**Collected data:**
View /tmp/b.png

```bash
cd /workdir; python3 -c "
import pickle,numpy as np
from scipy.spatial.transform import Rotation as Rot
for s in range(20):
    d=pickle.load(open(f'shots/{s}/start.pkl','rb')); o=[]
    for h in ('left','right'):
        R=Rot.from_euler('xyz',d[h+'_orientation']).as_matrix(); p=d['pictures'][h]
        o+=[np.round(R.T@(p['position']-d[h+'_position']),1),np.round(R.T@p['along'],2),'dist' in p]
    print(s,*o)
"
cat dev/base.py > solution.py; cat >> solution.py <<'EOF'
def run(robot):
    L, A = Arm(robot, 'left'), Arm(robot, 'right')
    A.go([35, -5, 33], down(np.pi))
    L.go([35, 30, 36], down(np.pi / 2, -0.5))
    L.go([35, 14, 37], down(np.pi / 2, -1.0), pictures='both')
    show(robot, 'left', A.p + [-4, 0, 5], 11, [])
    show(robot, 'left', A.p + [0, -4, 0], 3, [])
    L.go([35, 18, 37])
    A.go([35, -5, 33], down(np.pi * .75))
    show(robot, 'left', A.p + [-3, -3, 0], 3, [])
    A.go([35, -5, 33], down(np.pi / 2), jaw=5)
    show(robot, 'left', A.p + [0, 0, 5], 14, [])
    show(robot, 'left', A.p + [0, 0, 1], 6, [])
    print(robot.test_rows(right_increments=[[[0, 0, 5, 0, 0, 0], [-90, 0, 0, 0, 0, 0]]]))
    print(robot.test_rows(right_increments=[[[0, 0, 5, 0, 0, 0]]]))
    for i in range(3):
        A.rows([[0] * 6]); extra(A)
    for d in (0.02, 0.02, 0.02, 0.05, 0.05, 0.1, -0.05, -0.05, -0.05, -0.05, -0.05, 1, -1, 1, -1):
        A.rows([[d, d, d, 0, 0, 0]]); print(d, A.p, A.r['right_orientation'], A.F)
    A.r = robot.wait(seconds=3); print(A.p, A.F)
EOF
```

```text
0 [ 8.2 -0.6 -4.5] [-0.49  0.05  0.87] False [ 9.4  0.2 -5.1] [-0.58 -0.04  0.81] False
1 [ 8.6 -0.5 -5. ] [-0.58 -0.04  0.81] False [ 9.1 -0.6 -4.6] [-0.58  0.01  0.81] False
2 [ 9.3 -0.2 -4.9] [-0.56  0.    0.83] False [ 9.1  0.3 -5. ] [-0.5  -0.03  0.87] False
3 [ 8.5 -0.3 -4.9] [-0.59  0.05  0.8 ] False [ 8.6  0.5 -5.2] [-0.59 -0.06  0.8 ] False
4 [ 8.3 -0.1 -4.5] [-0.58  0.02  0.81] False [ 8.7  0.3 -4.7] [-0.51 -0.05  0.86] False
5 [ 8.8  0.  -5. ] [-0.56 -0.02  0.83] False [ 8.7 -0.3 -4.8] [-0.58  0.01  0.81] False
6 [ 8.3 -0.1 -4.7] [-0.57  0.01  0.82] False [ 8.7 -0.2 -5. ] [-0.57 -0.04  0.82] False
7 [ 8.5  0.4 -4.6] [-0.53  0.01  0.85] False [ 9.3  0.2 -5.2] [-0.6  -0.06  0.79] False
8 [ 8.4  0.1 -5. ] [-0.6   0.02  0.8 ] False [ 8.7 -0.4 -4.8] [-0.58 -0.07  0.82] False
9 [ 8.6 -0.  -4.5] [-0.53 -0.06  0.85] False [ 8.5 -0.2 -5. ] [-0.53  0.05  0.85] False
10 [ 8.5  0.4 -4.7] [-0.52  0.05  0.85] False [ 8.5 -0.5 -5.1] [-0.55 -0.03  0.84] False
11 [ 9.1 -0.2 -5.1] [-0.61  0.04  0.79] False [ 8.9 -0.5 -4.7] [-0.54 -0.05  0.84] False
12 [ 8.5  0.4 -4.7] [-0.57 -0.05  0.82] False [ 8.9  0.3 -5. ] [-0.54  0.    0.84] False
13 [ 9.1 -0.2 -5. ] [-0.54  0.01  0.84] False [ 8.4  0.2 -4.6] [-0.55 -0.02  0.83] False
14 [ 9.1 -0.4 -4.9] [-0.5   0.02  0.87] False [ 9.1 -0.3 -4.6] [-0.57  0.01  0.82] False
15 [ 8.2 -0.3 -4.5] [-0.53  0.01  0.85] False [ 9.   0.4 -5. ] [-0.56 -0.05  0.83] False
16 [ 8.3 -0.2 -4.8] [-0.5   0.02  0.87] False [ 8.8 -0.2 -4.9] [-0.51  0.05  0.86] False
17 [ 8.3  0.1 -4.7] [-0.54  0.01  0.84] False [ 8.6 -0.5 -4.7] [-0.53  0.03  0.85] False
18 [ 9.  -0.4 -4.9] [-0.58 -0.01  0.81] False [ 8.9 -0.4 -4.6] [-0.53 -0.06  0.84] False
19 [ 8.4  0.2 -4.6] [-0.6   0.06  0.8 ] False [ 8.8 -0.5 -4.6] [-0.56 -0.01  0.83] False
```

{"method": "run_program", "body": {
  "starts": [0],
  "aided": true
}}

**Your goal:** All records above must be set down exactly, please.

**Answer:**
View /tmp/b.png

```bash
cd /workdir; python3 -c "
import pickle,numpy as np
from scipy.spatial.transform import Rotation as Rot
for s in range(20):
    d=pickle.load(open(f'shots/{s}/start.pkl','rb')); o=[]
    for h in ('left','right'):
        R=Rot.from_euler('xyz',d[h+'_orientation']).as_matrix(); p=d['pictures'][h]
        o+=[np.round(R.T@(p['position']-d[h+'_position']),1),np.round(R.T@p['along'],2),'dist' in p]
    print(s,*o)
"
cat dev/base.py > solution.py; cat >> solution.py <<'EOF'
def run(robot):
    L, A = Arm(robot, 'left'), Arm(robot, 'right')
    A.go([35, -5, 33], down(np.pi))
    L.go([35, 30, 36], down(np.pi / 2, -0.5))
    L.go([35, 14, 37], down(np.pi / 2, -1.0), pictures='both')
    show(robot, 'left', A.p + [-4, 0, 5], 11, [])
    show(robot, 'left', A.p + [0, -4, 0], 3, [])
    L.go([35, 18, 37])
    A.go([35, -5, 33], down(np.pi * .75))
    show(robot, 'left', A.p + [-3, -3, 0], 3, [])
    A.go([35, -5, 33], down(np.pi / 2), jaw=5)
    show(robot, 'left', A.p + [0, 0, 5], 14, [])
    show(robot, 'left', A.p + [0, 0, 1], 6, [])
    print(robot.test_rows(right_increments=[[[0, 0, 5, 0, 0, 0], [-90, 0, 0, 0, 0, 0]]]))
    print(robot.test_rows(right_increments=[[[0, 0, 5, 0, 0, 0]]]))
    for i in range(3):
        A.rows([[0] * 6]); extra(A)
    for d in (0.02, 0.02, 0.02, 0.05, 0.05, 0.1, -0.05, -0.05, -0.05, -0.05, -0.05, 1, -1, 1, -1):
        A.rows([[d, d, d, 0, 0, 0]]); print(d, A.p, A.r['right_orientation'], A.F)
    A.r = robot.wait(seconds=3); print(A.p, A.F)
EOF
```

```text
0 [ 8.2 -0.6 -4.5] [-0.49  0.05  0.87] False [ 9.4  0.2 -5.1] [-0.58 -0.04  0.81] False
1 [ 8.6 -0.5 -5. ] [-0.58 -0.04  0.81] False [ 9.1 -0.6 -4.6] [-0.58  0.01  0.81] False
2 [ 9.3 -0.2 -4.9] [-0.56  0.    0.83] False [ 9.1  0.3 -5. ] [-0.5  -0.03  0.87] False
3 [ 8.5 -0.3 -4.9] [-0.59  0.05  0.8 ] False [ 8.6  0.5 -5.2] [-0.59 -0.06  0.8 ] False
4 [ 8.3 -0.1 -4.5] [-0.58  0.02  0.81] False [ 8.7  0.3 -4.7] [-0.51 -0.05  0.86] False
5 [ 8.8  0.  -5. ] [-0.56 -0.02  0.83] False [ 8.7 -0.3 -4.8] [-0.58  0.01  0.81] False
6 [ 8.3 -0.1 -4.7] [-0.57  0.01  0.82] False [ 8.7 -0.2 -5. ] [-0.57 -0.04  0.82] False
7 [ 8.5  0.4 -4.6] [-0.53  0.01  0.85] False [ 9.3  0.2 -5.2] [-0.6  -0.06  0.79] False
8 [ 8.4  0.1 -5. ] [-0.6   0.02  0.8 ] False [ 8.7 -0.4 -4.8] [-0.58 -0.07  0.82] False
9 [ 8.6 -0.  -4.5] [-0.53 -0.06  0.85] False [ 8.5 -0.2 -5. ] [-0.53  0.05  0.85] False
10 [ 8.5  0.4 -4.7] [-0.52  0.05  0.85] False [ 8.5 -0.5 -5.1] [-0.55 -0.03  0.84] False
11 [ 9.1 -0.2 -5.1] [-0.61  0.04  0.79] False [ 8.9 -0.5 -4.7] [-0.54 -0.05  0.84] False
12 [ 8.5  0.4 -4.7] [-0.57 -0.05  0.82] False [ 8.9  0.3 -5. ] [-0.54  0.    0.84] False
13 [ 9.1 -0.2 -5. ] [-0.54  0.01  0.84] False [ 8.4  0.2 -4.6] [-0.55 -0.02  0.83] False
14 [ 9.1 -0.4 -4.9] [-0.5   0.02  0.87] False [ 9.1 -0.3 -4.6] [-0.57  0.01  0.82] False
15 [ 8.2 -0.3 -4.5] [-0.53  0.01  0.85] False [ 9.   0.4 -5. ] [-0.56 -0.05  0.83] False
16 [ 8.3 -0.2 -4.8] [-0.5   0.02  0.87] False [ 8.8 -0.2 -4.9] [-0.51  0.05  0.86] False
17 [ 8.3  0.1 -4.7] [-0.54  0.01  0.84] False [ 8.6 -0.5 -4.7] [-0.53  0.03  0.85] False
18 [ 9.  -0.4 -4.9] [-0.58 -0.01  0.81] False [ 8.9 -0.4 -4.6] [-0.53 -0.06  0.84] False
19 [ 8.4  0.2 -4.6] [-0.6   0.06  0.8 ] False [ 8.8 -0.5 -4.6] [-0.56 -0.01  0.83] False
```

{"method": "run_program", "body": {
  "starts": [0],
  "aided": true
}}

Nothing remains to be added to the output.